YDA announces anti-PMC march to Islamabad on Oct 14

"The Pakistan Medical Commission is an unconstitutional, undemocratic and illegal body," says doctors association

By Web Desk
October 10, 2020
A group of doctors and staff members protesting outside a hospital. — Online/Raja Asim

The Young Doctors Association (YDA) on Saturday announced it will March to Islamabad on October 14, saying all wings of the association unanimously "reject" the formation of the Pakistan Medical Commission.

The statement came after a meeting held via video link of all the provincial units of the association.

Advertisement

The meeting was attended by presidents and cabinet members of Punjab, Khyber Pakhtunkhwa, Sindh, Balochistan, Azad Kashmir, Gilgit-Baltistan and Islamabad.

"The Pakistan Medical Commission is an unconstitutional, undemocratic and illegal body," it was agreed.

According to YDA, the formation of PMC is also "against international law".

"Licensing bodies around the world comprise stakeholders that are elected," it stressed.

The doctors' association said that with the "unorganised" implementation of the new law, "what would have been a bright future for millions of students across Pakistan has been darkened".

An organised movement against the law was announced in all the provinces of Pakistan, including the pursuance of legal action.

It also announced the formation of student committees at the medical college level.

Doctors from across Pakistan will march to Islamabad on October 14, said YDA, adding that after this, a "full-fledged movement" will be launched in all the major cities of the country.

The Pakistan Islamic Medical Association, the Pakistan Medical Association, representatives bodies of health professionals and other associations of medical professionals have already declared the bill passed by the parliament a violation of the Constitution.

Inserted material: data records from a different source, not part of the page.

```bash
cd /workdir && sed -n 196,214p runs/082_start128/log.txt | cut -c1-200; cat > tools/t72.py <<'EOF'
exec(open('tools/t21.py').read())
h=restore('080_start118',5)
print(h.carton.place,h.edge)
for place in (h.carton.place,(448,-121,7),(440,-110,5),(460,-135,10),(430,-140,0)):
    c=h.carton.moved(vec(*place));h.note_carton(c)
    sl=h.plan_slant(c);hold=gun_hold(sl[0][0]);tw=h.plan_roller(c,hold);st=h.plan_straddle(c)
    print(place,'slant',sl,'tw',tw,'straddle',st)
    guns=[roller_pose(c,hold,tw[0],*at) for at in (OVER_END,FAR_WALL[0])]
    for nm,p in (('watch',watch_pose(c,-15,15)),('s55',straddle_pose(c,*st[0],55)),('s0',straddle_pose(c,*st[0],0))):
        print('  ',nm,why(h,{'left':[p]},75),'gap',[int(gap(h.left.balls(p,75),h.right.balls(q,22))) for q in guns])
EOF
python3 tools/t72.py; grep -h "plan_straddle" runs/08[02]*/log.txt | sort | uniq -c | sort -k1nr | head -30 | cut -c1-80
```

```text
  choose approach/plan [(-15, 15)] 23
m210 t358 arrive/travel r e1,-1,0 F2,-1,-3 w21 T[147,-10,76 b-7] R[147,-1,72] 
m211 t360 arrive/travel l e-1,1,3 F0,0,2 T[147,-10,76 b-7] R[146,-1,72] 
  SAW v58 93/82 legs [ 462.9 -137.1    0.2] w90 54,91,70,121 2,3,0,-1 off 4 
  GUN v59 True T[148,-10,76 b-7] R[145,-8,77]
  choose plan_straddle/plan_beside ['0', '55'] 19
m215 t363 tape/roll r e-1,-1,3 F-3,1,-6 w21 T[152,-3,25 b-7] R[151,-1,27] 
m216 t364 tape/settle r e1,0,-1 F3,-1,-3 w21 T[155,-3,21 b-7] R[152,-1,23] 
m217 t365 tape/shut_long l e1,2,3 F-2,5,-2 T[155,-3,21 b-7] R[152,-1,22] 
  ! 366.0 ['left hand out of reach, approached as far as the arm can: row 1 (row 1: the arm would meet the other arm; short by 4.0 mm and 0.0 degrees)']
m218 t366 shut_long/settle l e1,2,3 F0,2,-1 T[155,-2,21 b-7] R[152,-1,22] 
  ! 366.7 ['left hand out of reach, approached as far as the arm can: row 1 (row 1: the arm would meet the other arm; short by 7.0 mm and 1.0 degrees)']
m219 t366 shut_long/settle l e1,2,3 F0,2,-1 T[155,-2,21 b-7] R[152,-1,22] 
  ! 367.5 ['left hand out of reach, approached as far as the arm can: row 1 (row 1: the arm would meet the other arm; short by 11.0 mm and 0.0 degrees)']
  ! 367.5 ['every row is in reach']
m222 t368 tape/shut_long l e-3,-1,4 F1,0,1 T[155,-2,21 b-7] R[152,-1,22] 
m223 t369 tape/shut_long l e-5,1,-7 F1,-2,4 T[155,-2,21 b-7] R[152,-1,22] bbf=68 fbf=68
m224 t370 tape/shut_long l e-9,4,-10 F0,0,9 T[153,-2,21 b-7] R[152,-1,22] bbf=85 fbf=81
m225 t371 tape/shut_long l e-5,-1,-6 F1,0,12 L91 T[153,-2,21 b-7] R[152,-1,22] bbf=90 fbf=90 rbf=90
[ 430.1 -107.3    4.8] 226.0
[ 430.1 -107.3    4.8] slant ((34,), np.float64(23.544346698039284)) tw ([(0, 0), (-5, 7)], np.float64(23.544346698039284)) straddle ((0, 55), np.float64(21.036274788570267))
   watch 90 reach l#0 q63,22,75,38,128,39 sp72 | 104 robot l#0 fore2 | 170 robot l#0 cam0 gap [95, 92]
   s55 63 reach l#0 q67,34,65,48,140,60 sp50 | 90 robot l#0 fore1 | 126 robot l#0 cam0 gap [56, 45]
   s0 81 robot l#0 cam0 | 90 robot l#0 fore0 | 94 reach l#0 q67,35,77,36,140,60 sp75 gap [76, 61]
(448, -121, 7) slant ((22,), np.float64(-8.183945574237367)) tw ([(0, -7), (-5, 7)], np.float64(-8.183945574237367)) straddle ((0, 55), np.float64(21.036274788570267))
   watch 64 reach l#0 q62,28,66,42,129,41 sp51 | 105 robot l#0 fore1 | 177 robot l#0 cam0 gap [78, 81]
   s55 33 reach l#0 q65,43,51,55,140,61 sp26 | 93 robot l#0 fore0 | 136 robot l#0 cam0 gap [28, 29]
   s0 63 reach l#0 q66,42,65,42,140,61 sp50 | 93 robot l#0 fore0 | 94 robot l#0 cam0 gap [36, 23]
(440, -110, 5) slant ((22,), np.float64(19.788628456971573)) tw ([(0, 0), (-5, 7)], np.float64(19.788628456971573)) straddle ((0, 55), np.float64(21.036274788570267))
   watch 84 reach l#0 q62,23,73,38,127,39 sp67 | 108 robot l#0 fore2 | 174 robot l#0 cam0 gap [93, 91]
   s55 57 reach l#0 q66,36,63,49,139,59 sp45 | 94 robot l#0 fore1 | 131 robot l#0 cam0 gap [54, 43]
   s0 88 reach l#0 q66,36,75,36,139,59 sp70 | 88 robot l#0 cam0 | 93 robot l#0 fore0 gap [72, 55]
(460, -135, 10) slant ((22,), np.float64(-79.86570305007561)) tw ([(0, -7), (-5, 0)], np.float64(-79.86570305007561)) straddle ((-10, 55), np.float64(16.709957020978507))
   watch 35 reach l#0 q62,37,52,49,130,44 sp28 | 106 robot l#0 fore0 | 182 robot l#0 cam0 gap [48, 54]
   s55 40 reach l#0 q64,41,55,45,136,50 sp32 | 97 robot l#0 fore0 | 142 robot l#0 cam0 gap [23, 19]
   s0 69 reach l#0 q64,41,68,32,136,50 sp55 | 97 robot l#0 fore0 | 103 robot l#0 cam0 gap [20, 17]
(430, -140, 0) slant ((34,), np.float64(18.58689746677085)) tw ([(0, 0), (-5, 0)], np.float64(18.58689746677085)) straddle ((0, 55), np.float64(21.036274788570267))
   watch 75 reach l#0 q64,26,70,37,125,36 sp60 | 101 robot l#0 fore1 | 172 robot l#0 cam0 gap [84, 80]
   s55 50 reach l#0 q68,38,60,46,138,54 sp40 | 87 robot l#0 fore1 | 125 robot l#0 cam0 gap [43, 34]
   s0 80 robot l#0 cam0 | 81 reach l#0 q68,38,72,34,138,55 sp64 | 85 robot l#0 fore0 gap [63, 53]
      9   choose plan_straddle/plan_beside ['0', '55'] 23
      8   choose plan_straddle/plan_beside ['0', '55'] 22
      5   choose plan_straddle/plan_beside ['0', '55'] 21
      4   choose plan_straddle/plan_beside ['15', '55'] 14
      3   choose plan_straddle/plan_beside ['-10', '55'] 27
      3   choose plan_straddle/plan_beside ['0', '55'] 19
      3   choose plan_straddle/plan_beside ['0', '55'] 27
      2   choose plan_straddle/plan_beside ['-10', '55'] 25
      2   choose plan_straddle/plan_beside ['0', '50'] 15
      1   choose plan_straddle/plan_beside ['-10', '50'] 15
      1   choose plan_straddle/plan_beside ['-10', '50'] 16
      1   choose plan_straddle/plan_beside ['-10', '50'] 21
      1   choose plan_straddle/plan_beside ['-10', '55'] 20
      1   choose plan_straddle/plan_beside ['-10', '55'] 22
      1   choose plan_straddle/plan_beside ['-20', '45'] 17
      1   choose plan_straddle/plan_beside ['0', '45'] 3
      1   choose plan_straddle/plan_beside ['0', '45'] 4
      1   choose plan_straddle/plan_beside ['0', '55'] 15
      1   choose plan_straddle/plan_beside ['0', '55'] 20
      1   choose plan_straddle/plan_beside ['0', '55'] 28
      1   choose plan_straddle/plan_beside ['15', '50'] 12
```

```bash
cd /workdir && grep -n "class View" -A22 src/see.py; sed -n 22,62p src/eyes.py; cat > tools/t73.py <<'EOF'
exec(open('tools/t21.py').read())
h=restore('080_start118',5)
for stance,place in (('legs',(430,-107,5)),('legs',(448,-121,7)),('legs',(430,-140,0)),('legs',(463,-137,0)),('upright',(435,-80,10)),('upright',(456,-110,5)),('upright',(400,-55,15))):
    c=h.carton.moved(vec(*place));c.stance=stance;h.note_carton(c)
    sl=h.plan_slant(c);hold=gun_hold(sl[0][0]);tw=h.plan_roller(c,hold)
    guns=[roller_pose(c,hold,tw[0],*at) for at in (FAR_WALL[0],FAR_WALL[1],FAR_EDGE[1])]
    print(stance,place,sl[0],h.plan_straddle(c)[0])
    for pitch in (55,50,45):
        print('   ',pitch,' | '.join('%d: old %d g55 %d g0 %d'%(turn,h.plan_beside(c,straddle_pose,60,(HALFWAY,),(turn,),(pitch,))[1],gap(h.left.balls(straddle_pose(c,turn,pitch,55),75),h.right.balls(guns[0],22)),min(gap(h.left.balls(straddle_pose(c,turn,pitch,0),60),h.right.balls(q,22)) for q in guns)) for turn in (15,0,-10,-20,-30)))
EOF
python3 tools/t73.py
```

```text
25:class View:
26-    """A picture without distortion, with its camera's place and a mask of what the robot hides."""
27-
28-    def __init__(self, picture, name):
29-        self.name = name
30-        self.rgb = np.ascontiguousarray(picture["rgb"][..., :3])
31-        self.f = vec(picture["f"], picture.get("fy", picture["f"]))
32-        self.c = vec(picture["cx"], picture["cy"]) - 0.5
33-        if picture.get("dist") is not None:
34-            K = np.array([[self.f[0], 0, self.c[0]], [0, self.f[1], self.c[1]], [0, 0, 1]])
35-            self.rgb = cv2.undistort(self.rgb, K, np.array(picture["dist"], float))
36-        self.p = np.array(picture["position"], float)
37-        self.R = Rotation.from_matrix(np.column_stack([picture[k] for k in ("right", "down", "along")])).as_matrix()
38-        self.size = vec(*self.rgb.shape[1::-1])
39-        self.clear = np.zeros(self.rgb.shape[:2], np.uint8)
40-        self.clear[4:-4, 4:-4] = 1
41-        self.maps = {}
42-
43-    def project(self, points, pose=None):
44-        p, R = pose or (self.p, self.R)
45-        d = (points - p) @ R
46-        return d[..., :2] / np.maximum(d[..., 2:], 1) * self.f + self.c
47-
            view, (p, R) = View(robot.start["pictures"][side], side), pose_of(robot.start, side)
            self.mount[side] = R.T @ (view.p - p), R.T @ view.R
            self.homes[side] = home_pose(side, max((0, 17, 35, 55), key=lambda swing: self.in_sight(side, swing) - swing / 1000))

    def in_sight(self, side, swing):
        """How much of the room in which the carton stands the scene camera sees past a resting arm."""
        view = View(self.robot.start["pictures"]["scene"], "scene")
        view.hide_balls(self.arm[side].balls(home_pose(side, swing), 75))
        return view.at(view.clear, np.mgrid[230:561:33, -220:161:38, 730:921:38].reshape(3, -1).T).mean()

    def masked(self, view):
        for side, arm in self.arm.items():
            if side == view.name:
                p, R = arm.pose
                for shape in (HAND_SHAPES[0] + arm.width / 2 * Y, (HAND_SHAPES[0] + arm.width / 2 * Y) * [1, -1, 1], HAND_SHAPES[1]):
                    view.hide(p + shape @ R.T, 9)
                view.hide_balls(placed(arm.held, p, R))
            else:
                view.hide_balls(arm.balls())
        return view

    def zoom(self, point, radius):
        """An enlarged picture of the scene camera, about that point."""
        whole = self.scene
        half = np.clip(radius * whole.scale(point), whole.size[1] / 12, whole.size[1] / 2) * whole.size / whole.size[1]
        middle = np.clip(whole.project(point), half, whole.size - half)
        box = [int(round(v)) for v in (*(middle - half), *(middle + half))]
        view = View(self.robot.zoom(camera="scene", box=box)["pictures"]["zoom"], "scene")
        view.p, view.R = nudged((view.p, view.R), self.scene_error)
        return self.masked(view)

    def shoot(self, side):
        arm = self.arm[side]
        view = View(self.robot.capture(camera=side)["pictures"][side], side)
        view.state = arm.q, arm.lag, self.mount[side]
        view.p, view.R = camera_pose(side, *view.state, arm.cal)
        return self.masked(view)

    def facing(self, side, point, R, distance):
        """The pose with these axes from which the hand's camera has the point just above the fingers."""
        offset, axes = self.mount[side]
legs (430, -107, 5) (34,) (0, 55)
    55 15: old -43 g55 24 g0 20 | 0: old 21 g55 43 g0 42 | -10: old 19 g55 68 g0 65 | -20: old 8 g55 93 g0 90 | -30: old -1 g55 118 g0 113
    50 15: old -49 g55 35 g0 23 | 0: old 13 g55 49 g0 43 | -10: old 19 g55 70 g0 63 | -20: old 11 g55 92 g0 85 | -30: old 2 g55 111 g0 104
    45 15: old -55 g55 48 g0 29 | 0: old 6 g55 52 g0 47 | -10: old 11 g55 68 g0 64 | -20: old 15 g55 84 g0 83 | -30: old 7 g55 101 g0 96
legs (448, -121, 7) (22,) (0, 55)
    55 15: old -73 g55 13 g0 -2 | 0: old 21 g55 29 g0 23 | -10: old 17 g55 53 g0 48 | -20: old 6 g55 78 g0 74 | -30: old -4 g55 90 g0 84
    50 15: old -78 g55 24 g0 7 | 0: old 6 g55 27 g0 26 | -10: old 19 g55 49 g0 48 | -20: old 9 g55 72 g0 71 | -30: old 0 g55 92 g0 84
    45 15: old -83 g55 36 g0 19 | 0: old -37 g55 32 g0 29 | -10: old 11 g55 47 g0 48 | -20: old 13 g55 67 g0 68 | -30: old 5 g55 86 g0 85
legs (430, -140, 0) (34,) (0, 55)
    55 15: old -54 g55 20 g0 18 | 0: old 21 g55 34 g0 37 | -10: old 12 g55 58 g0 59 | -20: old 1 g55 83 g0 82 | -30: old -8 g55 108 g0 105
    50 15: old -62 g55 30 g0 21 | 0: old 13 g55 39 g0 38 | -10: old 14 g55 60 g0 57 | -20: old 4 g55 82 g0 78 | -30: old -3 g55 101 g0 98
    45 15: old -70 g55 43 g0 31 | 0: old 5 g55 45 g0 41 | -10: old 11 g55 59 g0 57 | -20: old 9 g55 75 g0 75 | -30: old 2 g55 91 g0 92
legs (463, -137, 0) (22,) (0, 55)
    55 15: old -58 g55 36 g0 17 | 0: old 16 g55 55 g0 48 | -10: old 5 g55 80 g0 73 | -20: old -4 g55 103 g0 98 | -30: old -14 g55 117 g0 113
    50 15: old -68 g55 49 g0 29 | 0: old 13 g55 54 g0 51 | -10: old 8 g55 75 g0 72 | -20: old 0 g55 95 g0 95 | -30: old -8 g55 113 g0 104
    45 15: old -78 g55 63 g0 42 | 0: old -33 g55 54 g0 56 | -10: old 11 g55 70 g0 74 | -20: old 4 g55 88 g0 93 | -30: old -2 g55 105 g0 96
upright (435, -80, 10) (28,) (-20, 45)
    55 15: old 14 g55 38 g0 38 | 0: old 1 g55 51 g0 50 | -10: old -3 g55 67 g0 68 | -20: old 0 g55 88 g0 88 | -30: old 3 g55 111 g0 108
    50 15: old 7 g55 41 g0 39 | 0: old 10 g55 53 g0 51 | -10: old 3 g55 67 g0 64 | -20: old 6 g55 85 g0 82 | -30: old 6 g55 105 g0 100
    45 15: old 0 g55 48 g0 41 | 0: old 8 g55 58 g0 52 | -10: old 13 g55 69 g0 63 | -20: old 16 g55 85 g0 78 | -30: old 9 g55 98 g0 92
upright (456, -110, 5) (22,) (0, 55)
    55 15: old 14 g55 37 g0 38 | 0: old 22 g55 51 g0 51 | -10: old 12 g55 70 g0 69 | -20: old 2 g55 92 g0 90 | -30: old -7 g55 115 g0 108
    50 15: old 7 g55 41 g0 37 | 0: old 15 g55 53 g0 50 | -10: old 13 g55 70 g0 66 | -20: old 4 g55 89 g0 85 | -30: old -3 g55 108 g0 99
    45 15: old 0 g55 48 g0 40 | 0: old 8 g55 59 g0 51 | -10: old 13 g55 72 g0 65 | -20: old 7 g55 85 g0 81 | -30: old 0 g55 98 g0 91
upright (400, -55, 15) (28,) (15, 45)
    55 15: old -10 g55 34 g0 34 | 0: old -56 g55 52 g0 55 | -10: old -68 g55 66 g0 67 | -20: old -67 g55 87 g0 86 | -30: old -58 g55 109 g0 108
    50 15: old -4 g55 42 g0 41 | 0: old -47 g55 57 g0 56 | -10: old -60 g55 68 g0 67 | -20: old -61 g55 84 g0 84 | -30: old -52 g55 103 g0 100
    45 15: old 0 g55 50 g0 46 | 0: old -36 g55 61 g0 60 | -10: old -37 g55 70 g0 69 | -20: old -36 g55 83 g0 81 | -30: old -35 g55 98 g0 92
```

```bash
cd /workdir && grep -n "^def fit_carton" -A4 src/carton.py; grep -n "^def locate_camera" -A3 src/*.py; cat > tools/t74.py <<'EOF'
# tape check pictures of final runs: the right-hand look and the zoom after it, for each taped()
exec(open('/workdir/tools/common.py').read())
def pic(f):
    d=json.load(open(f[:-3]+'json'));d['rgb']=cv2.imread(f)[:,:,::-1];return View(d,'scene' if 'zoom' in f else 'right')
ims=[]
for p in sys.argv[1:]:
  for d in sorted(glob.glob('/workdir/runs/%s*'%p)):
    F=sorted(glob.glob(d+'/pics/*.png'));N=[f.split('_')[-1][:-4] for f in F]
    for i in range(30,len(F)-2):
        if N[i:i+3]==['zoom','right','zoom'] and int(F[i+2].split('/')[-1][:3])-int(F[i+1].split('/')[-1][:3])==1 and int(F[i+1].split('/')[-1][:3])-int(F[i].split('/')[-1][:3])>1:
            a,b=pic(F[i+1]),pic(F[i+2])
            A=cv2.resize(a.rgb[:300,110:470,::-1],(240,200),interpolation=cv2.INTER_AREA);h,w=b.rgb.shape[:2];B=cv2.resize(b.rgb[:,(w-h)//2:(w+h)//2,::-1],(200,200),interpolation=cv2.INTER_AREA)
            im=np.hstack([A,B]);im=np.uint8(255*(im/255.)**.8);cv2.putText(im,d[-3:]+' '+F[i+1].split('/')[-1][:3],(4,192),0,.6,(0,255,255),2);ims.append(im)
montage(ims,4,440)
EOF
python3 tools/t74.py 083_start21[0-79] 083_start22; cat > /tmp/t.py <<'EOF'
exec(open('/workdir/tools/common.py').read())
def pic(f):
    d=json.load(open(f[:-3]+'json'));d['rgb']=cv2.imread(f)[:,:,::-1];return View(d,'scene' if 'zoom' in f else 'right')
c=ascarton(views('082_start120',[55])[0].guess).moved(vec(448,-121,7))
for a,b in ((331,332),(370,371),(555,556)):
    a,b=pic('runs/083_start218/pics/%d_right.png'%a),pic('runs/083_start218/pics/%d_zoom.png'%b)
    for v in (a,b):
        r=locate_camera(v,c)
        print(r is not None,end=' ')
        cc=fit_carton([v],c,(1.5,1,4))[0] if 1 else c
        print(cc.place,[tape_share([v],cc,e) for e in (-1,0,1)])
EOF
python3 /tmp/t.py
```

The PMC Bill, which was signed into law by the president through an ordinance, was bulldozed by the PTI government during a joint session of the parliament on September 16. The Pakistan Medical Commission has thus replaced the Pakistan Medical and Dental Council (PMDC).

Maintaining that the step to abolish PMDC would cause deterioration in the standard of medical education and create problems for doctors serving abroad, health experts said that apex court had already declared it null and void, but the incumbent government was taking arbitrary and anti-people decisions by using its marginal majority in the parliament.

Last week, Sindh Health Department also opposed the bill, saying that it would turn medical education into a money-minting business and give unlimited autonomy to private medical and dental colleges to fix fees and admit students.

Pechuho terms bill a 'disaster'

Sindh Health Minister Dr Azra Pechuho said the parliament in its joint sitting had passed the PMC bill, which had earlier been rejected by a majority vote in the senate and was voted in when most of the opposition members were not present.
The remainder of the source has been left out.